Lower Colorado Basin Federal Hazardous Materials Laws
Resource Conservation and Recovery Act (RCRA)
This Act gives the Environmental Protection Agency (EPA) the authority to control hazardous waste from "cradle-to-grave." This includes the generation, transportation, treatment, storage, and disposal of hazardous waste. RCRA also sets forth a framework for the management of non-hazardous wastes. The 1986 amendments to RCRA enable EPA to address environmental problems that could result from underground tanks storing petroleum and other hazardous substances. RCRA focuses only on active and future facilities and does not address abandoned or historical sites.
Comprehensive Environmental Response, Compensation and Liability Act (CERCLA)
This Act creates a Federal "Superfund" to clean up uncontrolled or abandoned hazardous waste sites as well as accidents, spills, and other emergency releases of pollutants and contaminants into the environment. Through the Act, EPA was given power to seek out those parties responsible for any release and assure their cooperation in the cleanup.
EPA cleans up orphan sites when potentially responsible parties cannot be identified or located, or when they fail to act. Through various enforcement tools, EPA also recovers costs from financially viable individuals and companies once a response action has been completed.
Clean Air Act (CAA)
EPA sets limits on how much of a pollutant can be in the air anywhere in the United States. The law allows individual states to have stronger pollution controls, but states are not allowed to have weaker pollution controls than those set for the whole country.
States develop state implementation plans (SIPS) that explain how each state will do its job under the CAA. A SIPS is a collection of the regulations a state will use to clean up polluted areas. States must involve the public, through hearings and opportunities to comment, in the development of each state's implementation plan.
National Resource Damage Assessment (NRDA)

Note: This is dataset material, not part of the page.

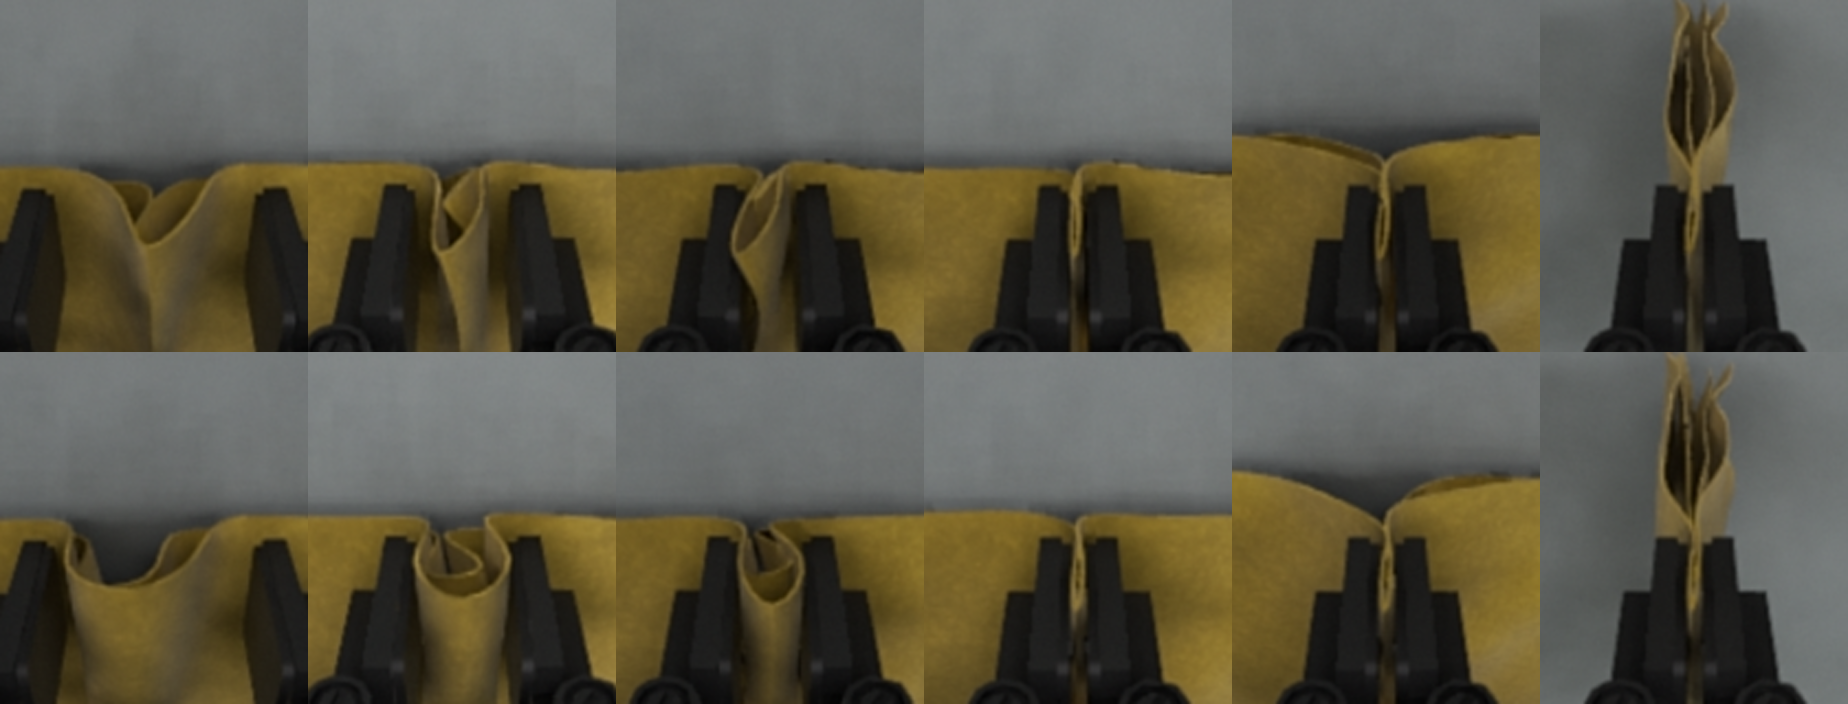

This is the process of collecting, compiling, and analyzing information, statistics, or data to determine the extent of injuries to natural resources from hazardous substance releases or oil discharges and to determine appropriate ways of restoring and compensating for those injuries.
Environmental Management System (EMS)
An EMS is a continual cycle of planning, implementing, reviewing and improving the processes and actions that an organization undertakes to meet its business and environmental goals.